Ucapan Elang tempo lalu akan bertunangan dengan Nata membuat gadis itu ketakutan. Ia masih belum siap terikat dengan laki-laki karna papanya. Apalagi saat ini, di saat kondisi fisik dan mentalnya kelelahan menerima semua fakta mengenai keluarganya.
Hanya ada satu yang sangat di syukuri oleh Nata, yaitu sadarnya kembali mbak-nya, setelah beberapa minggu koma. Risa seakan tahu, bahwa dunia sudah kembali aman, setelah papanya Nata di jebloskan ke penjara. Nata juga selalu menghabiskan waktunya untuk pemulihan pada Risa, karna hanya dialah satu-satunya keluarga yang ia miliki saat ini.

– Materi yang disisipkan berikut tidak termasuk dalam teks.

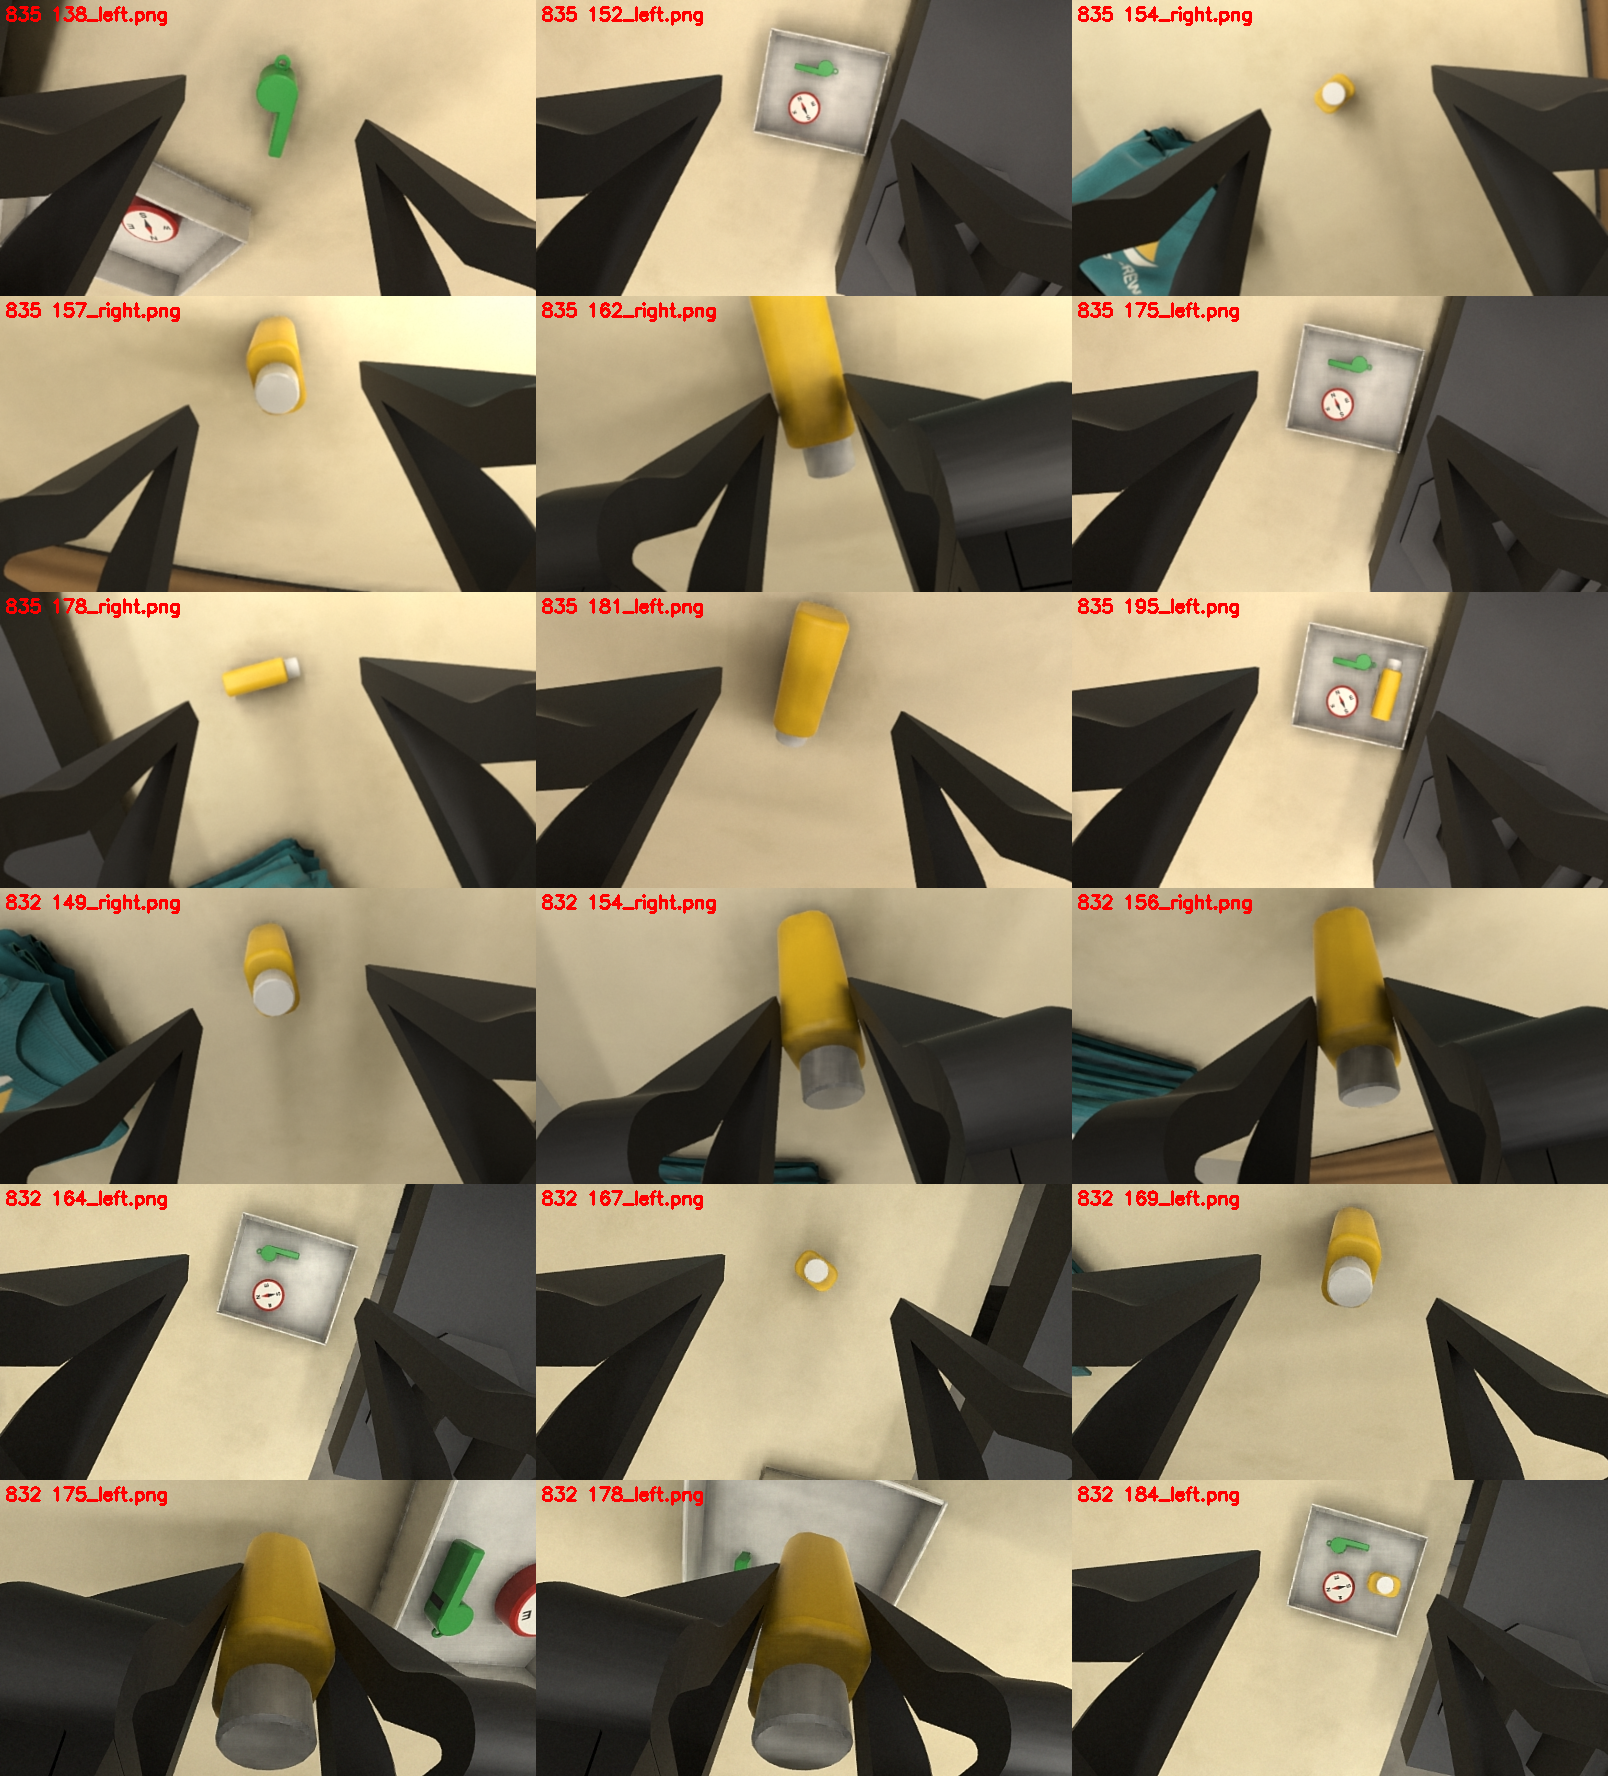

Nata baru saja selesai menyuapi Risa makan siangnya. Gadis itu tampak terlihat sibuk merapikan alat makan yang di gunakan Risa. Nata cukup sadar, bahwa Risa sedari tadi menatapnya dengan tatapan berarti.
"Sudah ya Re! Sudah cukup cuti sekolahnya" ujar Risa. Mata perempuan itu menatap Nata dengan serius. Sejujurnya, ia tidak tahu apa sebenarnya yang ada di dalam diri Nata, sehingga lebih memilih merawatnya, dibandingkan kembali ke Jakarta, dan bersenang-senang dengan teman-temannya.
"Emang mbak udah sehat? Kalau belum, ya biar Re jaga dulu" ujar Nata berusaha tidak menatap mata Risa.
Namun, genggaman pada telapak tangan Nata membuat gadis itu dengan terpaksa menatap Risa.
"Mulai nanti malam, mbak udah bisa pulang kata dokter Rama. Dan mbak juga udah minta ke mas-mu, buat ngurus kepindahan mbak dari kampus. Mbak memutuskan untuk memulai semuanya kembali di Jakarta. Kita berdua harus bangkit, dan mulai segalanya dari awal lagi" ucap Risa lirih.
Nata, gadis itu tampak berpikir. Matanya menatap Risa dengan bertanya-tanya. Apakah keputusan yang telah di buat Risa adalah hal yang sudah di pikirkan matang-matang, dan bukannya hanya karna keperluan Nata saja. Nata hanya tidak ingin menjadi egois, sehingga membuat orang lain mengorbankan semuanya.
Namun, melihat wajah Risa, Nata tahu bahwa ia tidak bisa menolak, karena keputusan ini sudah bulat. Dan itu artinya, ia juga harus mencoba untuk tidak memikirkan masa lalu lagi, dan fokus ke depannya.
Kembali mendesah, Nata akhirnya mengangguk mengerti. Mungkin inilah yang harus ia lakukan, mencoba dunia baru.
^^^
Seperti perkataan Risa, mereka langsung berangkat menuju Jakarta setelah ia di persilahkan untuk pulang. Risa bahkan tidak mengizinkan Nata untuk mampir terlebih dahulu ke rumah lama gadis itu, sehingga mau tidak mau, mereka berangkat malam itu juga menuju Jakarta.
Bram juga ikut mengantar mereka. Laki-laki itu harus memastikan kedua perempuan itu sampai di tempat tujuan dengan selamat, tanpa kekurangan sedikitpun.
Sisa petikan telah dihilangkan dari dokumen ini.